- Film poster
- Directed by: George Marshall
- Written by: Michael Fessier
- Produced by: Pat Duggan
- Starring: Rosemary Clooney Jack Carson Guy Mitchell
- Cinematography: Arthur Arling
- Edited by: Arthur P. Schmidt
- Music by: Joseph J. Lilley
- Color process: Technicolor
- Production company: Paramount Pictures
- Distributed by: Paramount Pictures
- Release dates: February 9, 1954 (Los Angeles); March 26, 1954 (New York City);
- Running time: 91 minutes
- Country: United States
- Language: English
- Box office: $1.3 million

= Red Garters (film) =

1954 film by George Marshall

Red Garters is a 1954 American musical Western film starring Rosemary Clooney, Jack Carson, Guy Mitchell. It is a musical spoof of Westerns. The director was George Marshall.

The film was nominated for an Academy Award for Best Art Direction (Hal Pereira, Roland Anderson, Samuel M. Comer, Ray Moyer).

"[Red Garters] is a costume piece, a roguish, cheeky musical western in which anything goes. All the cliches of every western ever made are examined with humor and high spirits. [...] Red Garters has no settings in the ordinary sense; houses, trees, windows and the like are merely suggested, as on a musical stage."

It has been distributed on VHS, Laserdisc, and DVD.

==Plot==
A stranger in town meets pretty young Susan Martinez De La Cruz and accompanies her to a barbecue, where wealthy Jason Carberry is saying a few words for the recently departed Robin Randall, a citizen who got shot.

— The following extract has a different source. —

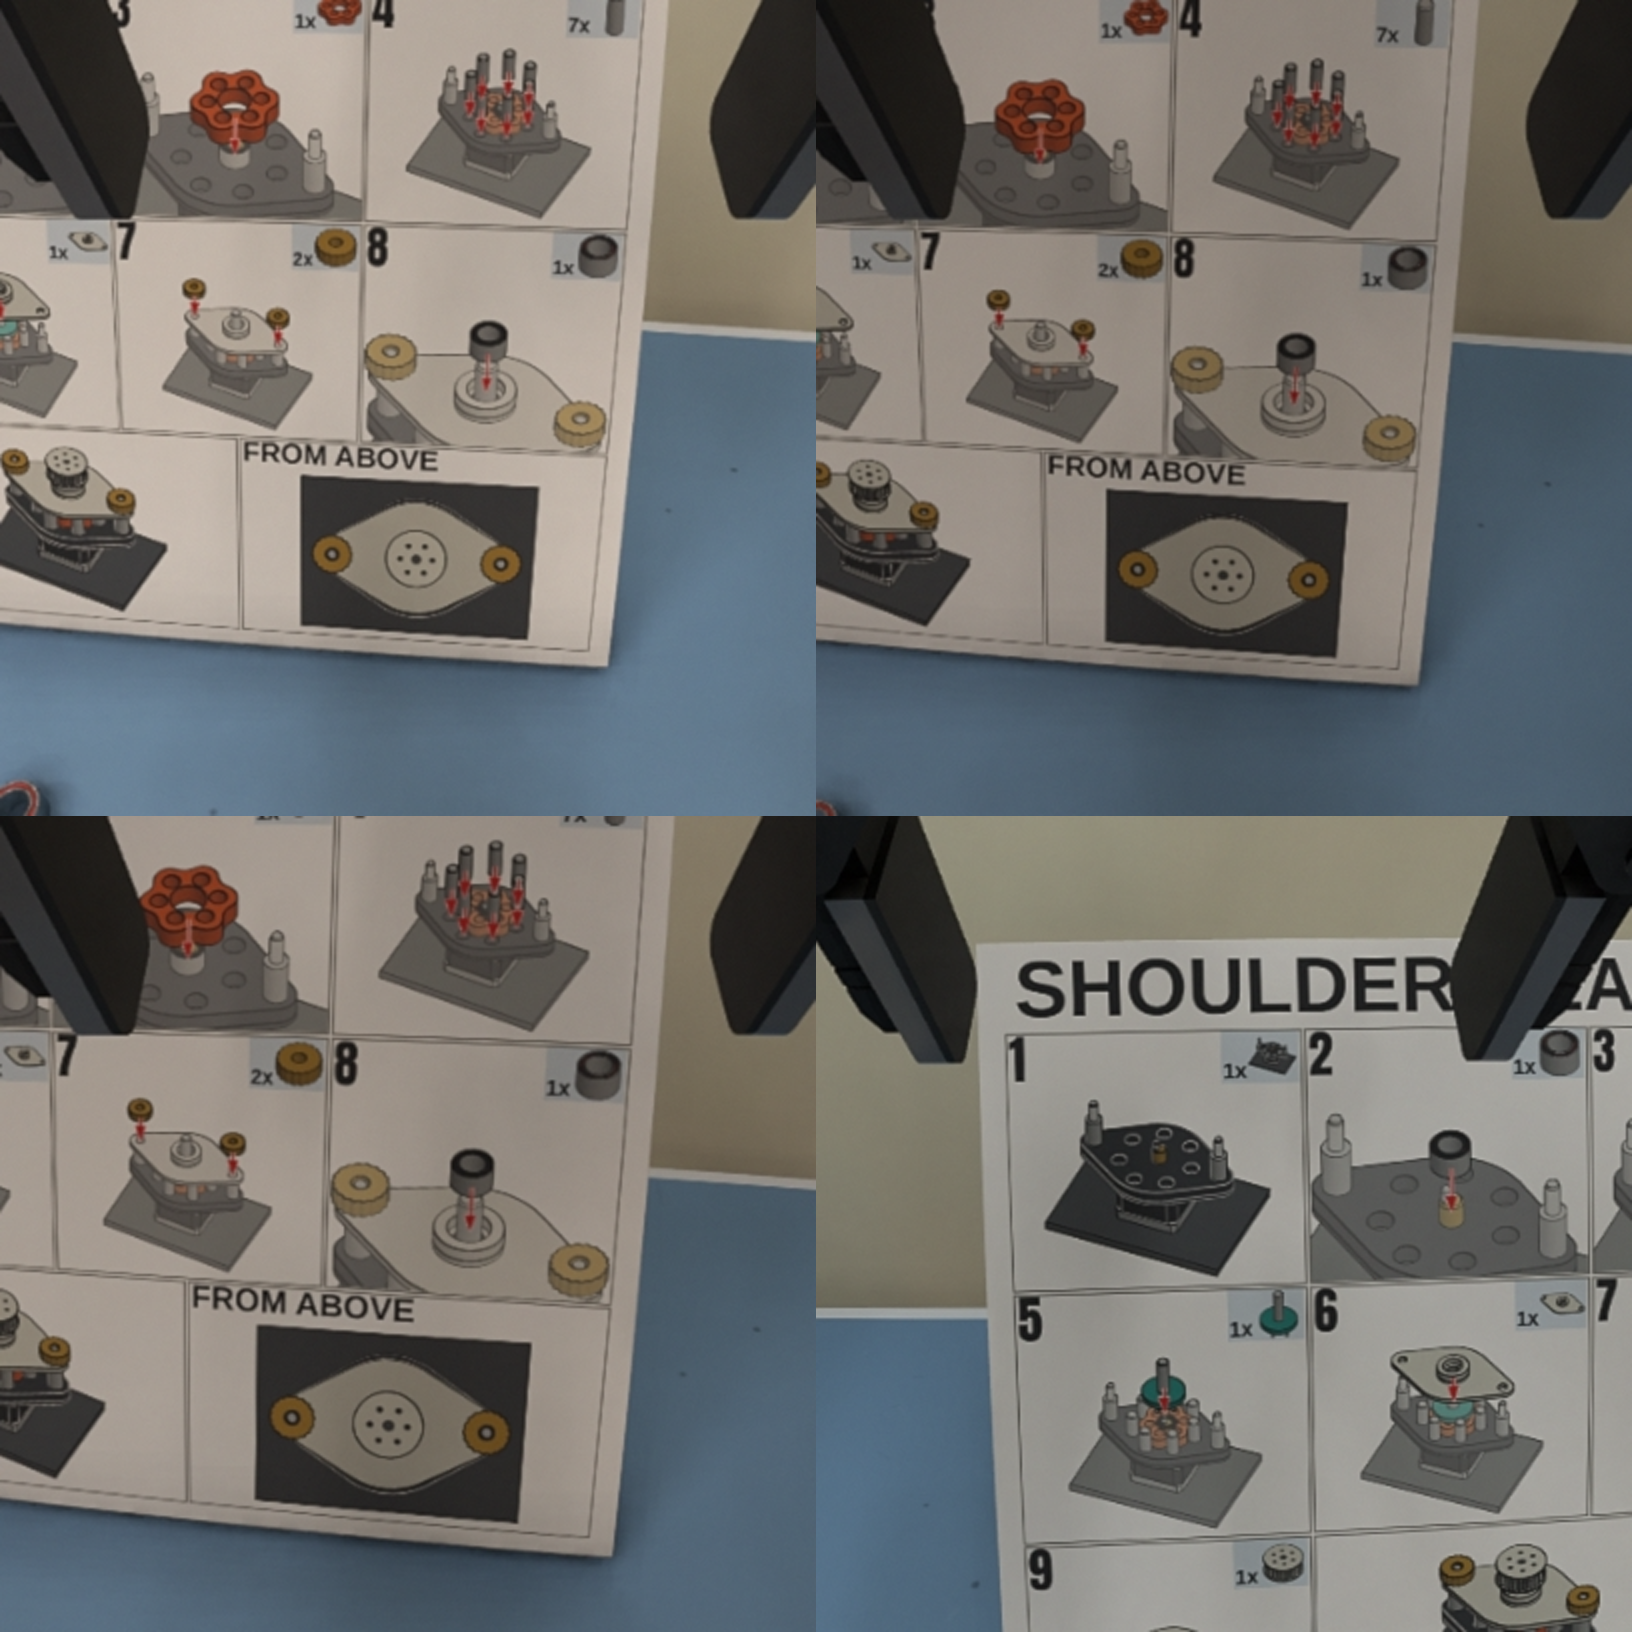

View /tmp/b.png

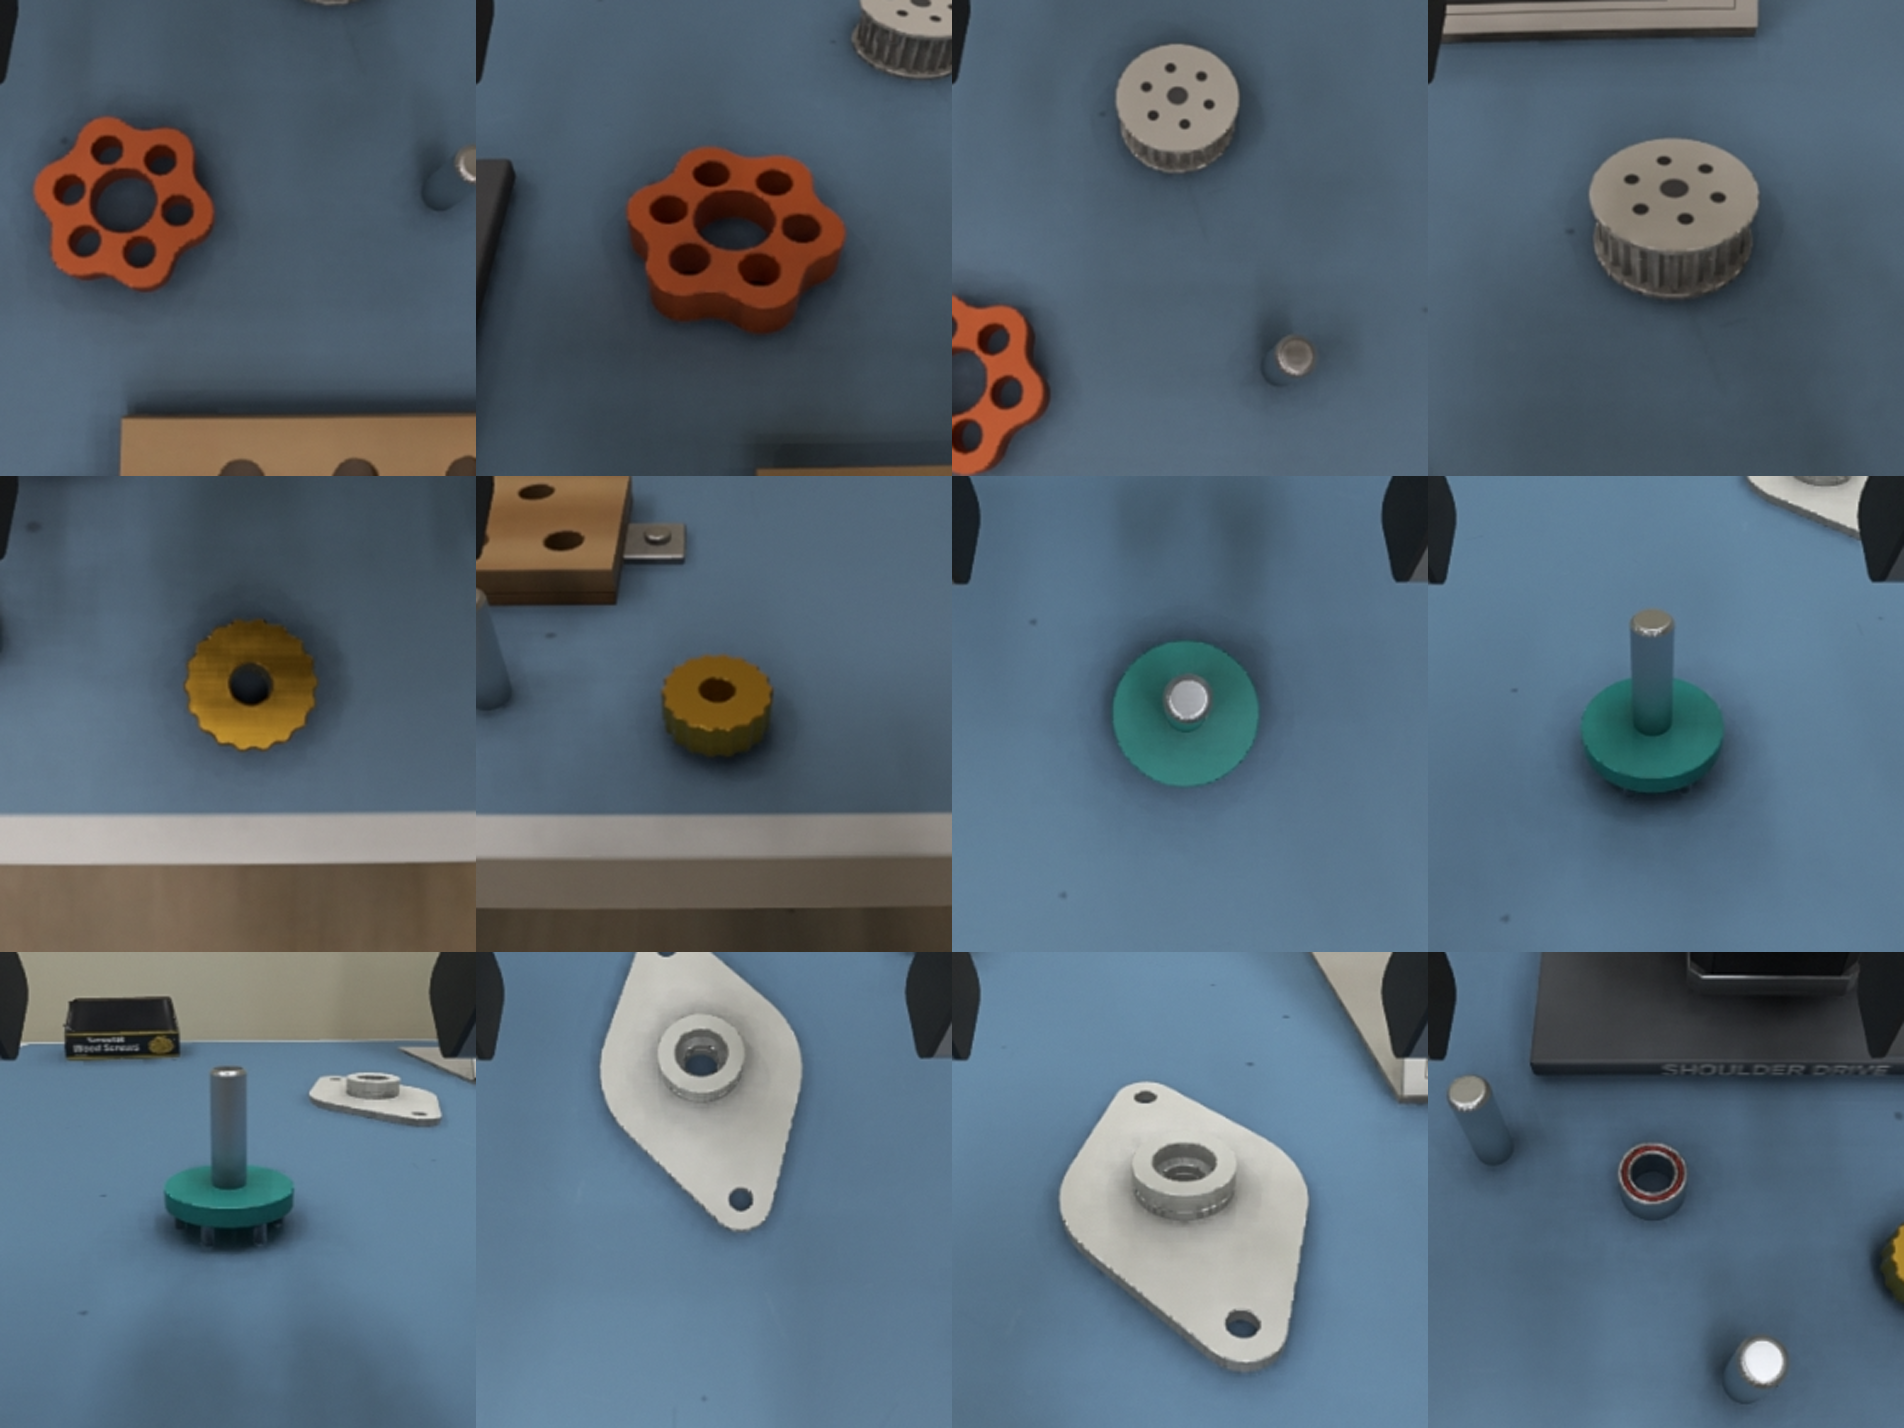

Jason objects to the stranger's presence, being Susan's guardian and protective of her. He challenges him to a shootout, but the stranger pulls his pistol before Jason's can even clear the holster. Calaveras Kate, a saloon singer who's in love with Jason, is relieved when the stranger declines to pull the trigger.

Rafael Moreno suddenly rides into town and picks a fight with the stranger. Their brawl continues until the arrival of Judge Wallace Wintrop and his niece, Sheila, who have come to town from back East and deplore all this random violence out West.

The stranger is recognized as Reb Randall, the dead man's brother. He is looking for the killer, who could be Rafael, or could be Jason, or could even be Billy Buckett, the coward of the county. The women hold their breath to see if the men they love will survive.

==Cast==
- Rosemary Clooney as Calaveras Kate
- Jack Carson as Jason Carberry
- Guy Mitchell as Reb Randall
- Pat Crowley as Susan Martinez De La Cruz
- Gene Barry as Rafael Moreno
- Cass Daley as Minnie Redwing
- Frank Faylen as Billy Buckett
- Reginald Owen as Judge Wallace Winthrop
- Buddy Ebsen as Ginger Pete
- Richard Hale as Dr. J. Pott Troy
- Joanne Gilbert as Sheila Winthrop
- Herb Golden as Townsman

==Songs==

The songs were written by Jay Livingston and Ray Evans — a team that won three Academy Awards. The soundtrack on Columbia Records was released as a ten-inch Lp combining soundtrack recordings with studio re-creations conducted by Percy Faith and Mitch Miller.

Selections include:

- Red Garters - Clooney
- A Dime and a Dollar - Mitchell
- Brave Man - Clooney
- This is Greater Than I Thought - Gilbert
- Good Intentions - Clooney
- Meet a Happy Guy - Mitchell
- Bad News - Clooney
- Man and Woman - Clooney and Mitchell

After being out-of-print for more than 40 years, Collectables re-released the album on CD paired with Clooney's ten-inch album of songs from White Christmas.